Salió de la habitación, aún con las píldoras en la mano, la palma inconscientemente apretada, el sudor empapando las píldoras.
Había oído hablar un poco de ese padre ausente; había oído que se había unido a Luna, de otra manada, hacía unos años. Aunque no sería un alfa, probablemente su trato sería decente. Una mueca de desprecio cruzó su rostro. Este padre era bastante hábil para encontrar una salida para sí mismo.
En cualquier caso, pensó, no necesito un padre. Aunque quiera volver a estudiar, no necesito su ayuda. Tiró las pastillas a la basura sin pensárselo dos veces.
Volvió a la habitación de descanso de su madre y le dijo: "Tengo que irme, mamá. Volveré pronto. Espérame, al menos cena conmigo esta noche, ¿vale?".
Su madre la miró largo rato antes de responder finalmente: "De acuerdo, Emmie. Pero será mejor que te des prisa. Siento que estoy a punto de quedarme dormida otra vez".
Ambas comprendieron lo que significaba dormirse.
Emma arropó a su madre con suavidad. "Llámame si necesitas algo".
El teléfono estaba junto a la almohada, al alcance de la mano. Emma sintió una punzada de arrepentimiento. "No tengo un lobo, quizá nunca lo tenga. Es una pena. Si tuviera uno, no necesitaría este engorroso aparato; podría encontrarte con la mente".
Su madre cerró los ojos suavemente. "No te preocupes, Emmie. Sólo tienes dieciséis años. El lobo te encontrará, igual que a tu compañera predestinada. No te precipites; tienes que esperar".
Emma permaneció en silencio. Sabía que el compañero predestinado de su madre era su padre. ¿Pero dónde estaba ese hombre ahora? Ella no necesitaba un compañero predestinado; era tan esquivo como el amor. Pero discutir sobre esto ahora no tenía sentido. En este momento, lo más importante para ella era volver temprano por la noche y tener una cena poco común con su madre.
"Entiendo, mamá".
Su madre finalmente cerró los ojos, y una vez que Emma estuvo segura de que su madre dormía plácidamente, cerró la puerta en silencio y salió de la casa.
Comprobó su teléfono, revisando las facturas recientes y los horarios de sus diversos trabajos a tiempo parcial. Respiró hondo, tratando de calmarse. Los gastos médicos de su madre suponían una parte importante de sus facturas, y los medicamentos eran caros. El médico de la manada le había sugerido algunas alternativas para disfrutar de los beneficios, pero era una gota en el océano.
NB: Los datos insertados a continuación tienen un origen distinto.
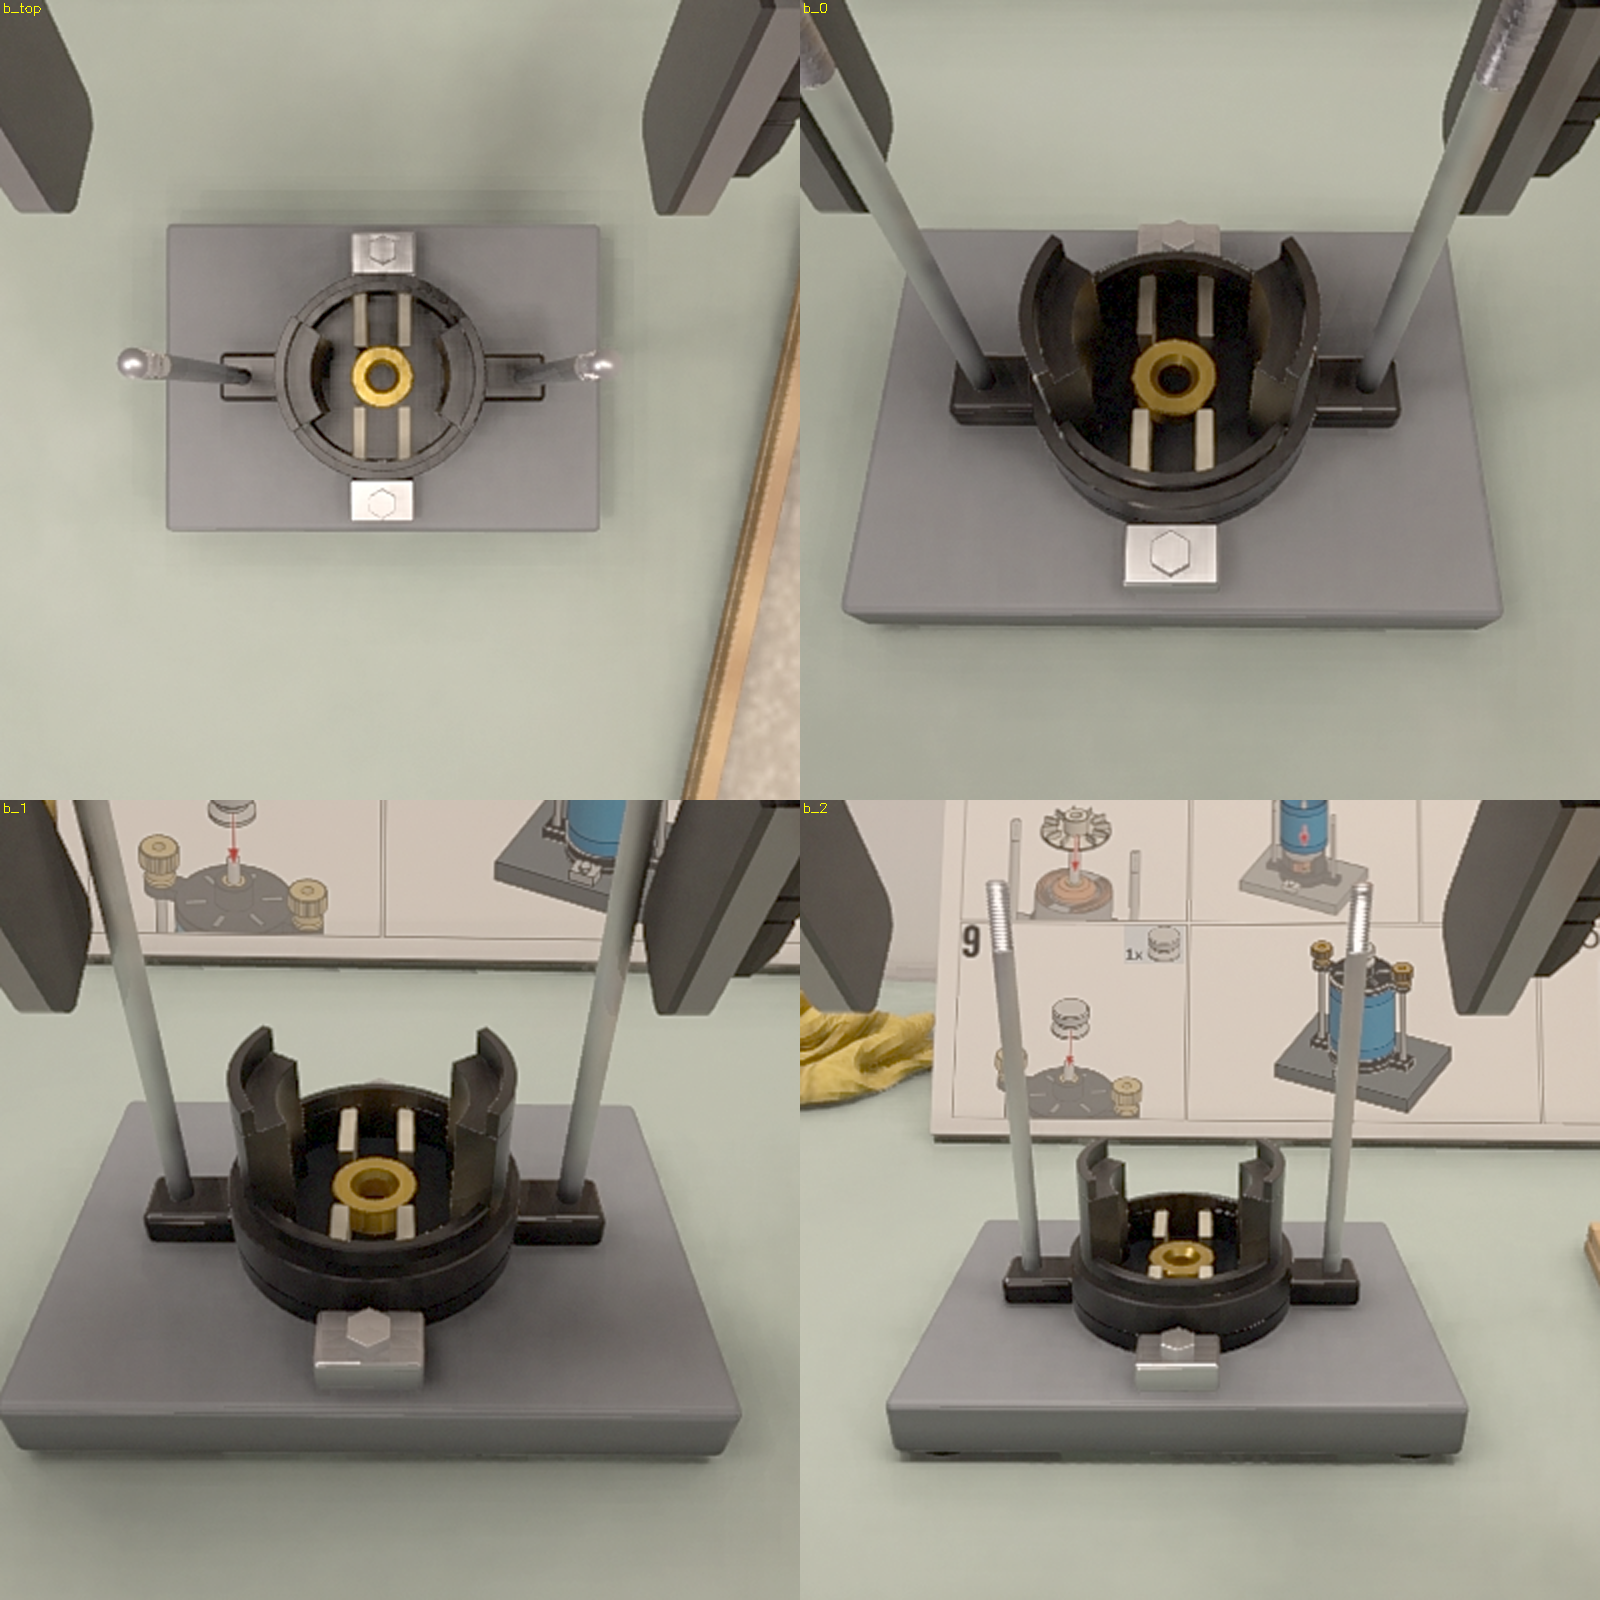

A regañadientes, Emma aceptó varios trabajos para poder pagar a duras penas las elevadas facturas. Pero ahora, su estado mental era espantoso. La presión del trabajo la dejaba sin aliento, y la enfermedad de su madre era una pesada carga. Encima, el enigmático padre... sentía que el mundo se le venía abajo.
No tenía tiempo para pensar en una pareja. ¿Y qué era eso? Una pareja no haría desaparecer sus facturas; no necesitaba una pareja.